Les gains observés dans certains pays prouvent pourtant que l’élimination n’est pas théorique. La World Hepatitis Alliance, réseau de 400 membres dans 120 pays, souligne que les personnes concernées et les organisations communautaires peuvent identifier les barrières invisibles dans les statistiques nationales. Leur rôle ne remplace pas le financement public, mais il améliore l’acceptation du test, l’accompagnement et le retour vers les soins après un résultat positif.

04

Quatre ans pour transformer les outils en accès

L’objectif 2030 impose désormais moins de slogans et davantage de vérification. Les pays doivent savoir où persistent les infections, combien de patients ignorent leur statut et pourquoi les personnes diagnostiquées n’accèdent pas au traitement. L’intégration dans les soins primaires peut réduire les coûts et les déplacements, mais elle exige du personnel, des systèmes d’information compatibles et des achats de médicaments prévisibles. Une campagne annuelle ne compense pas un service indisponible le reste du temps.

Le rapport mondial 2026 apporte une boussole, pas une photographie parfaite. Les intervalles d’incertitude sur la mortalité, les différences de surveillance et les retards de notification invitent à éviter les comparaisons trop précises entre pays. Ils ne changent pas l’ordre de grandeur : l’hépatite virale reste l’une des infections les plus meurtrières, malgré des moyens de prévention et de traitement éprouvés.

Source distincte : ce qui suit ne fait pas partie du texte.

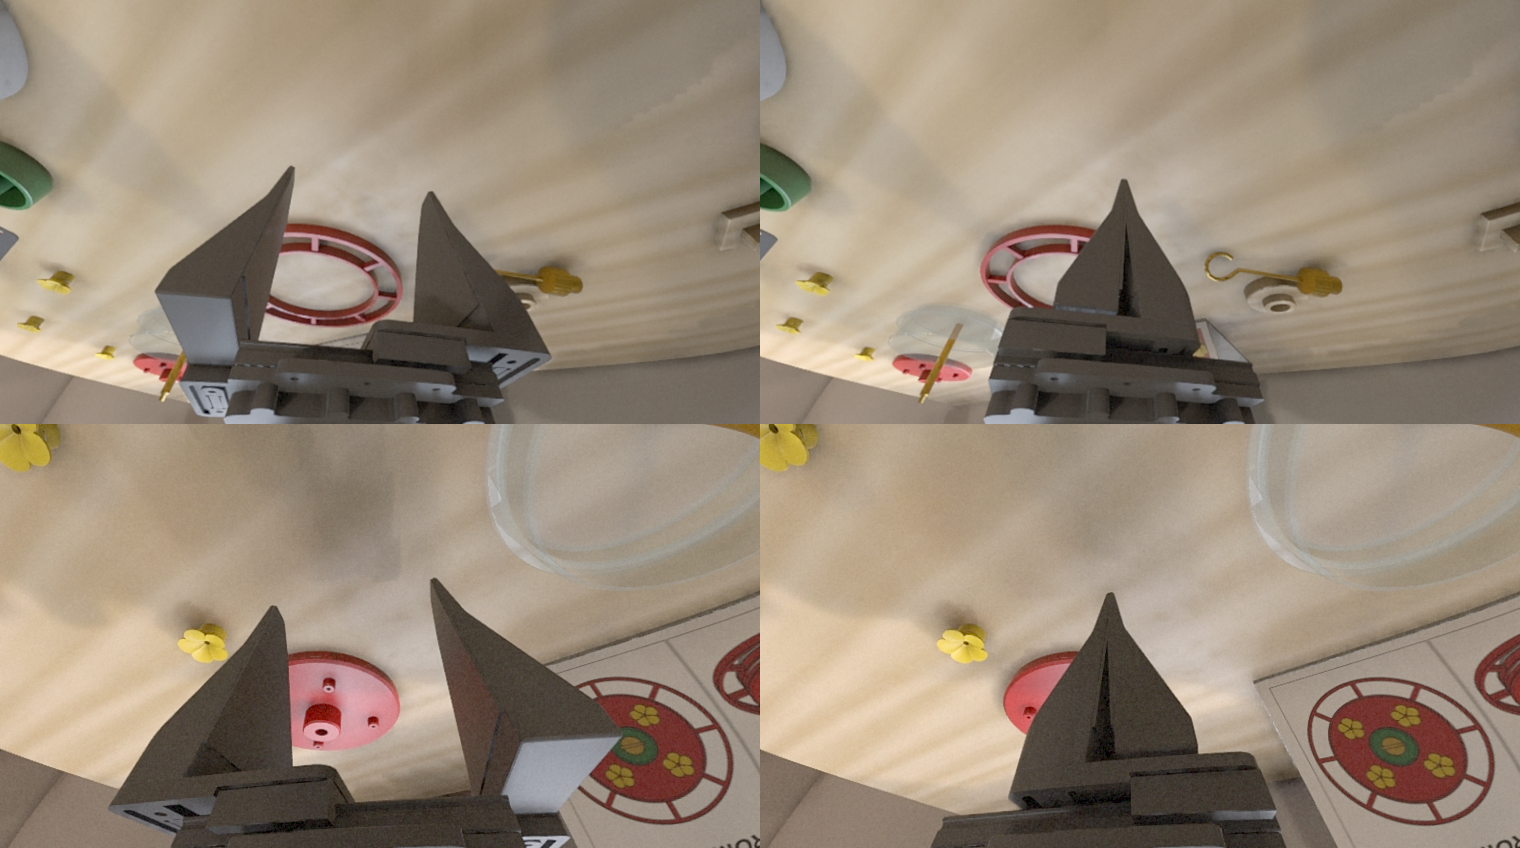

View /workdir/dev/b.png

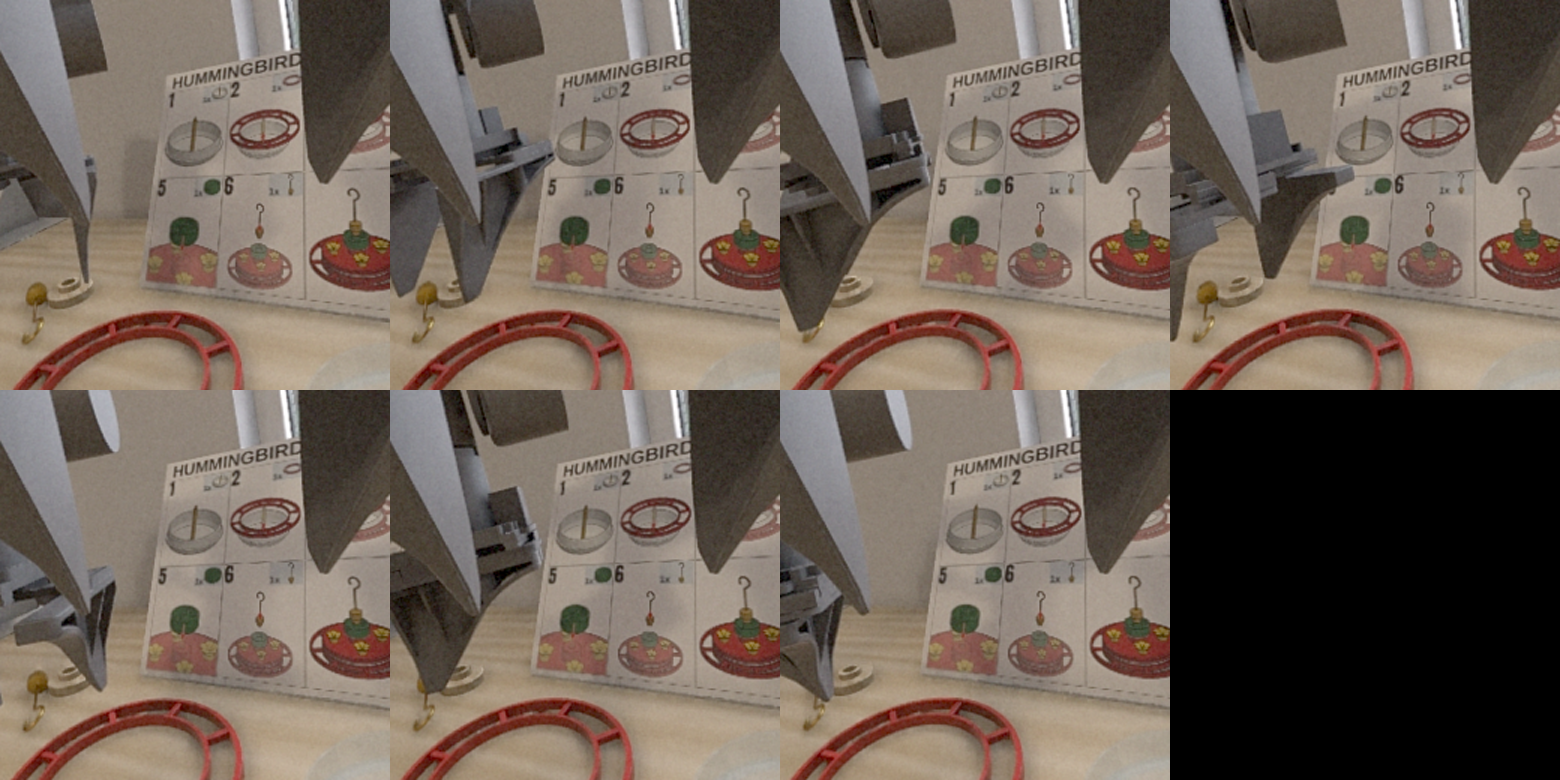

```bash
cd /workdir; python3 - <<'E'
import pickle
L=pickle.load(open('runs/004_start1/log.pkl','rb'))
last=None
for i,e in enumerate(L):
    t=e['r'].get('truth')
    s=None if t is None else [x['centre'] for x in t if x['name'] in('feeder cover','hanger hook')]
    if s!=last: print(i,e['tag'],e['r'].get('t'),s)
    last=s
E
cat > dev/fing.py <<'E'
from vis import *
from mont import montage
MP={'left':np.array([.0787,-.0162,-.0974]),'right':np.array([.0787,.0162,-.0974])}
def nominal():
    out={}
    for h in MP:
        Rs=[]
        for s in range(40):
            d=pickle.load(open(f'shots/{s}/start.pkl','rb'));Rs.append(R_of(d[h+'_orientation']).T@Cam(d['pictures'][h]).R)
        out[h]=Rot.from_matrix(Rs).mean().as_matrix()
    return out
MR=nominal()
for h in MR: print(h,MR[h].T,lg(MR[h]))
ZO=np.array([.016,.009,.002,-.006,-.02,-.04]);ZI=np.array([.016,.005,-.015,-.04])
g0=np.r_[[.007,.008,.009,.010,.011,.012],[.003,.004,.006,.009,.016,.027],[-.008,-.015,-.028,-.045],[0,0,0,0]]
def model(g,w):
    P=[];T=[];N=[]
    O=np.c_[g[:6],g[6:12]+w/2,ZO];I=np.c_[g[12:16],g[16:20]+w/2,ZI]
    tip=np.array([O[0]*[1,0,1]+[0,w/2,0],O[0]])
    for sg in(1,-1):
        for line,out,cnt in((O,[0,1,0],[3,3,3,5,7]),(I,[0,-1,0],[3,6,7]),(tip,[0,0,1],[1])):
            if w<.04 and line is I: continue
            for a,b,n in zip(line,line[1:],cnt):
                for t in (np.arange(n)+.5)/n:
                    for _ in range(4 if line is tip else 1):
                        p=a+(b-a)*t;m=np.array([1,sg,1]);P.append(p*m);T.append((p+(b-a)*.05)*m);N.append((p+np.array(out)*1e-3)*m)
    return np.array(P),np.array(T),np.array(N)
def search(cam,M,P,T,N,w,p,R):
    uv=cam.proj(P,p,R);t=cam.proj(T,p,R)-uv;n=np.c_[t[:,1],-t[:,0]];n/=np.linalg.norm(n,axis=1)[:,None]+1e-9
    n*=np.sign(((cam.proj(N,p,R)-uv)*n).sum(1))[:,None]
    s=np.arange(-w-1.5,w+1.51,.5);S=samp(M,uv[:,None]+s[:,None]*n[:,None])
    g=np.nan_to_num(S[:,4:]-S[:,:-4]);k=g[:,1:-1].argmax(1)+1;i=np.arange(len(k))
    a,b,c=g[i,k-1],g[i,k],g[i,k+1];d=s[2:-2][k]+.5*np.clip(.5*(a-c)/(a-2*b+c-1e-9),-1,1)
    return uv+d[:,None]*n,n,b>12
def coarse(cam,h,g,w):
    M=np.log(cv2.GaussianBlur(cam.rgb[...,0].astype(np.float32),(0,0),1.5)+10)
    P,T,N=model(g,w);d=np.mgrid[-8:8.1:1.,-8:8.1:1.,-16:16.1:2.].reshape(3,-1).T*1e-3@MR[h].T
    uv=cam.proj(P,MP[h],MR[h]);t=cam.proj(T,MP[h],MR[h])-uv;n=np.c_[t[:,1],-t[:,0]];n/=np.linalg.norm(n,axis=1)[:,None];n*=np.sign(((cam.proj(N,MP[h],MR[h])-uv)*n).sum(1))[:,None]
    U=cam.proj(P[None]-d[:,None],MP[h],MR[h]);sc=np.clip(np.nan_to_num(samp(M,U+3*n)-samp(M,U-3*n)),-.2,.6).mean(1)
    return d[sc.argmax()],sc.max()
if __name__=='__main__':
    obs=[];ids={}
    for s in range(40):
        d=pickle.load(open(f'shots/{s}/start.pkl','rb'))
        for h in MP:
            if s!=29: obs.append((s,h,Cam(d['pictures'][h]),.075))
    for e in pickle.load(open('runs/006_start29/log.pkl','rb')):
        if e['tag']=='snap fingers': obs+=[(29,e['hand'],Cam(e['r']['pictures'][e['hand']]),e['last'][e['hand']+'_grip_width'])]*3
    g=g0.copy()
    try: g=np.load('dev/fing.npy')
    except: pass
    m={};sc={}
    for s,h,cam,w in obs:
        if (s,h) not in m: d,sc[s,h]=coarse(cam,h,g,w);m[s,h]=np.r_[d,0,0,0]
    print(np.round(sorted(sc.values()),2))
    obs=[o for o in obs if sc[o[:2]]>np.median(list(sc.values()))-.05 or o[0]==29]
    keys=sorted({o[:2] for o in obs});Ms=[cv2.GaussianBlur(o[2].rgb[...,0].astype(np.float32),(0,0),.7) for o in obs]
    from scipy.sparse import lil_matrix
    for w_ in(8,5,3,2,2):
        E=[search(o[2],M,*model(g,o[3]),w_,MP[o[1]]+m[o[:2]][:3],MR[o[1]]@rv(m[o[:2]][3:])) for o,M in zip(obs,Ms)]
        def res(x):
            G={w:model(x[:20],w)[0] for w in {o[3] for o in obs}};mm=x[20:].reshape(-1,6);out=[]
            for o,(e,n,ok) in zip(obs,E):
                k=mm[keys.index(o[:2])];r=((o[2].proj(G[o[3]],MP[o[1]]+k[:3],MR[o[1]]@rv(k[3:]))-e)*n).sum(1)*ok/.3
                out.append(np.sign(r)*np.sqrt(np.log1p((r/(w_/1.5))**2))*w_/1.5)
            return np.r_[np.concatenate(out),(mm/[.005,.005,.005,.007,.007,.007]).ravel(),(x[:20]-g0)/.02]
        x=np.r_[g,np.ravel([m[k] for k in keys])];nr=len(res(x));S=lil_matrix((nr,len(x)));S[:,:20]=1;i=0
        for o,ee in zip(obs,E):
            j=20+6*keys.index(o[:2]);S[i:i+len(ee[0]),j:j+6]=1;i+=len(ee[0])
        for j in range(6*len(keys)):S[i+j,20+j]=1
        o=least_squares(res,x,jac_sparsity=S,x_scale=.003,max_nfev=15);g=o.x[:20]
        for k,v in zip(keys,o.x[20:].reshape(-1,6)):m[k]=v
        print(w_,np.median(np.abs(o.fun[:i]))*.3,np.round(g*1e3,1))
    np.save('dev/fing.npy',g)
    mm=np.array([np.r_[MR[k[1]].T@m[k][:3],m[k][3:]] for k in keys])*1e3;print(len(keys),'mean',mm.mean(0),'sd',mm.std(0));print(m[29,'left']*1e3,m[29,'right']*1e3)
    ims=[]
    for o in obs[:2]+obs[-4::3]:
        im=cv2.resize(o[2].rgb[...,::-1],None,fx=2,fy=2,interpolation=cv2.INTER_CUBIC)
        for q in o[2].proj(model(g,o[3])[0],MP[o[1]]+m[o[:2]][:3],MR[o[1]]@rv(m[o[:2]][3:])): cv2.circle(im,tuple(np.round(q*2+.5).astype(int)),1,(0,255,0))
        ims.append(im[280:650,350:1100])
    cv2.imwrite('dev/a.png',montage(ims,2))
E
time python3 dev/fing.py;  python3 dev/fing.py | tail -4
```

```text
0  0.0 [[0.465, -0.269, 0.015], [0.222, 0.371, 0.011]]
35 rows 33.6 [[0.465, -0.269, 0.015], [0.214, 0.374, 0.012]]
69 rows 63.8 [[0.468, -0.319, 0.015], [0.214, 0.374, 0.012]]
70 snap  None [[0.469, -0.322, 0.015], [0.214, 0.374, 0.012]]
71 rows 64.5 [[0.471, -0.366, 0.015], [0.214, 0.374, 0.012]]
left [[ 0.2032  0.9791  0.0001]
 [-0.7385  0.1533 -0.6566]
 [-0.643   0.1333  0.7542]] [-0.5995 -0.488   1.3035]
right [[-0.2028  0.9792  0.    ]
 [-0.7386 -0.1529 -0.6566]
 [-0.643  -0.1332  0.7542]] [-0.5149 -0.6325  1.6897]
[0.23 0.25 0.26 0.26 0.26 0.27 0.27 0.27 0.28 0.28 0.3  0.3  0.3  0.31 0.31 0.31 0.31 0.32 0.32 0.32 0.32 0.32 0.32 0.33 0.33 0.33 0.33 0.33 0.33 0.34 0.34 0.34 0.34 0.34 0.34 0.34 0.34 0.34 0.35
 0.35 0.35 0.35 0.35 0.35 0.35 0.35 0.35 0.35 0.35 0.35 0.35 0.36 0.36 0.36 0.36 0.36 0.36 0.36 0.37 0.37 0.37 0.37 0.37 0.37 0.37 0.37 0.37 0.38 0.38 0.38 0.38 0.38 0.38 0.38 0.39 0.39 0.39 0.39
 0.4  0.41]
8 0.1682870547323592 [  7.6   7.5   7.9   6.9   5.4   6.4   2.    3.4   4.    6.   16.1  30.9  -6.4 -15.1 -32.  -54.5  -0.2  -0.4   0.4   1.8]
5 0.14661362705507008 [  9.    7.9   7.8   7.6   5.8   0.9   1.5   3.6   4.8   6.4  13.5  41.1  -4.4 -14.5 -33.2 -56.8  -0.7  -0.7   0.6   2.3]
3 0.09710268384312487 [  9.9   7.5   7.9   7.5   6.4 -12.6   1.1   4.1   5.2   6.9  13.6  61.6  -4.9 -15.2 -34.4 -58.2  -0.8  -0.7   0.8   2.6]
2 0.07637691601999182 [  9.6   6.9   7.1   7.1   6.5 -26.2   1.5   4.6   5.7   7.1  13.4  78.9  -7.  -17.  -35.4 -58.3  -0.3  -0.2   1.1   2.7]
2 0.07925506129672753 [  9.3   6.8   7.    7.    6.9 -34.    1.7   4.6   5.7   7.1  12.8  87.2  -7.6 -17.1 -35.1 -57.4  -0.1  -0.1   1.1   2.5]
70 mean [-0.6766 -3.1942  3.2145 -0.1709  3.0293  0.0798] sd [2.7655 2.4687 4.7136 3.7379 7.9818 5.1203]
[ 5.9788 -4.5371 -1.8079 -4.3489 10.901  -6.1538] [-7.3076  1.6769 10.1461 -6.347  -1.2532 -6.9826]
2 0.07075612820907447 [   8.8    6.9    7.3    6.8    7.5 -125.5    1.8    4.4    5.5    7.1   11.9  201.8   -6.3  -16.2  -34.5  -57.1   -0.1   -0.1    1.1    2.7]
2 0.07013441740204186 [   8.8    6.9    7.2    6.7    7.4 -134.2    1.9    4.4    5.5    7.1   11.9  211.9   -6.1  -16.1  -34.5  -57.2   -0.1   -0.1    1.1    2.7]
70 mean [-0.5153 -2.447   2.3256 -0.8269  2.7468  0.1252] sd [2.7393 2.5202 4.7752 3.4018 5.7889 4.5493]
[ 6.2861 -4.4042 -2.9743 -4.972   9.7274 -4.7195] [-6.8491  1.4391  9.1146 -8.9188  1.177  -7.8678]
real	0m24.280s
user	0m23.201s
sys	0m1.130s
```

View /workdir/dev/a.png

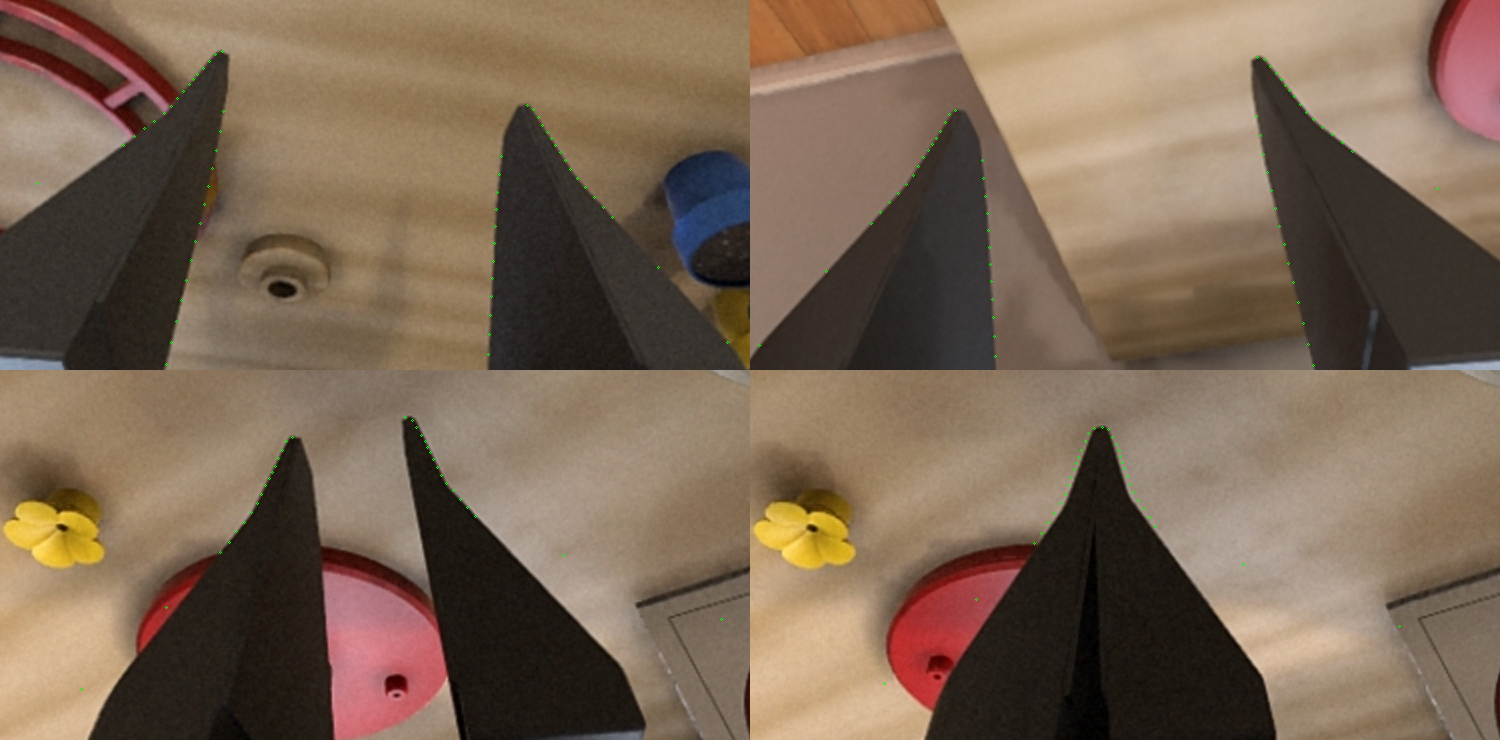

Le 28 juillet peut donc être lu comme un test de cohérence sanitaire. Si les prochains mois augmentent la dose de naissance, le dépistage ciblé et l’accès réel aux antiviraux, la courbe peut encore infléchir. Si l’action se limite à sensibiliser, les complications continueront d’arriver tard dans les services d’oncologie et d’hépatologie. La question décisive n’est plus de savoir si l’on peut prévenir ces décès, mais combien de systèmes de santé organiseront enfin le trajet complet entre le test et le traitement.

Sources

Analyse Critique

La campagne 2026 s’appuie sur des interventions éprouvées, mais elle ne doit pas confondre disponibilité théorique et accès réel. Le progrès dépendra moins d’un nouvel outil spectaculaire que de la capacité à relier vaccination, dépistage, confirmation et traitement dans les systèmes de santé ordinaires.

Opportunités

  • Intégrer le test aux soins primaires peut détecter plus tôt les infections sans créer un parcours séparé.
  • La dose de naissance contre l’hépatite B prévient une part majeure des transmissions mère-enfant.
  • Les antiviraux contre l’hépatite C permettent de convertir rapidement un diagnostic en guérison.

Risques

  • Un dépistage élargi sans confirmation ni traitement disponible augmente les patients perdus de vue.
  • Les ruptures de vaccins et les accouchements hors structure fragilisent la dose dans les vingt-quatre heures.
  • La stigmatisation liée au sang, à la sexualité ou à l’usage de drogues peut éloigner des soins.

Questions ouvertes

  • Quels pays financeront durablement l’intégration du dépistage avant l’échéance de 2030 ?
  • Comment améliorer les estimations de mortalité dans les systèmes de surveillance incomplets ?
  • Les baisses de prix atteindront-elles les populations aujourd’hui éloignées du traitement ?

Les gagnants d’une accélération seraient d’abord les personnes aujourd’hui diagnostiquées trop tard, ainsi que les systèmes de santé qui éviteraient des cirrhoses et cancers coûteux. Les perdants d’une réponse incomplète resteraient les nouveau-nés hors maternité, les populations stigmatisées et les territoires sans traitement continu. Les chiffres mondiaux fixent l’urgence ; les cascades nationales de soins diront si elle se traduit enfin en vies sauvées.